Second wife – Souri Javadi, born 1 January 1940 Tehran, married Paul Stone in Beirut 1966, deceased 1972, car crash in Stelvio Pass, Italian Alps, body not found for two weeks in heavy snow.
‘My, isn’t he the unlucky one with wives?’ Herk remarked.
‘I’ll say,’ she said, ‘and both with no way of proving foul play, dammit.’ She stared at the paper. ‘I’ll set Matt off to see if he can dig up the first wife’s son, Louis Neroni. He’d have been eleven when she died. Might just be worth pursuing.’
‘D’you think?’ Herk looked askance. ‘I’ve known some very unlucky guys, people dropped dead all around them and it wasn’t because they tried.’

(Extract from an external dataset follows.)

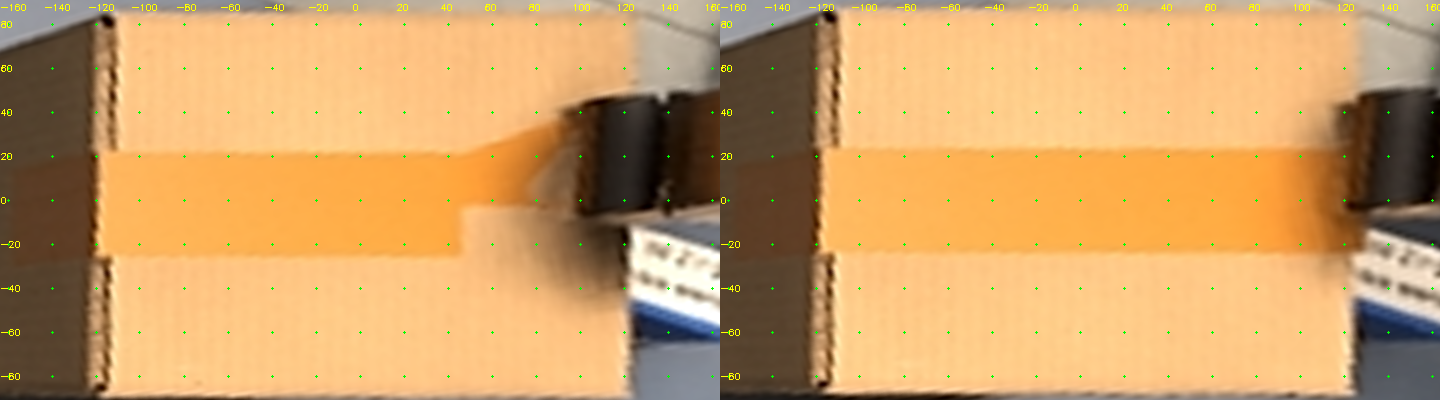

‘Believe me, just by looking you can tell there’s something dark at the heart of that Stone family. Senior may be the perfect English gentleman, but he has handed a toxic legacy down to his son. If one generation doesn’t live out the nastiness, the next one down gets a double dose.’
‘But the death of his wives, maybe his stepson, would have nothing to do with Harman since he hadn’t been born.’
She jerked her h
ead up, cricking her neck and swung round in her chair to glare at him. ‘You keep telling me to focus on Erica and I really cannot see Paul Stone getting involved in anything so crass as a hit and run.’ The African statuette on the desk wobbled as she banged one clenched fist up and down. He smiled calmly, infuriating her more.
‘You’re in a muddle, careering from one theory to the opposite. Just try to stick with what we know. Is the astrology no help?’
‘You don’t believe it.’ She turned back to stare moodily out of the window and muttered: ‘Anyway, you really don’t want to know what the next ten days is like.’
‘Well, you obviously do and you’re not stupid so there must be something in it. What’s up with the next two weeks?’
His edgy question made her half-choke on a laugh and she said: ‘For us, probably just evilly bad-tempered. Out in the world there’ll be more accidents and disasters. With luck, we won’t be in the middle of them. No sense in both of us getting neurotic.’
Herk shook out another Camel from the packet with one hand, steadying a twitch in his knee with the other.
‘Sensible caution isn’t the same as imagining horrors that will never happen. Tell me more about how it works. Just a crash course. I pick up things quick and I’ll try to be open-minded,’ he grinned.
She gave him a weary look. Collapsing a decade of learning into a handful of soundbites wasn’t going to tell him much. Straightening her back, she plunged in. ‘Day-to-day predictions are based on how the planets aspect each other up in the heavens, plotted onto a two-dimensional plane. So, for instance, Uranus is square Pluto at the moment, square being a ninety-degree angle. That’s what has been causing all the global chaos in the past few years – rebellions and old structures collapsing. It was around before in the mid-1960s when Mao’s red revolution was raging, anti-Vietnam War and civil rights demos in the US and other stuff elsewhere. And before that the European year of revolutions in the nineteenth century.’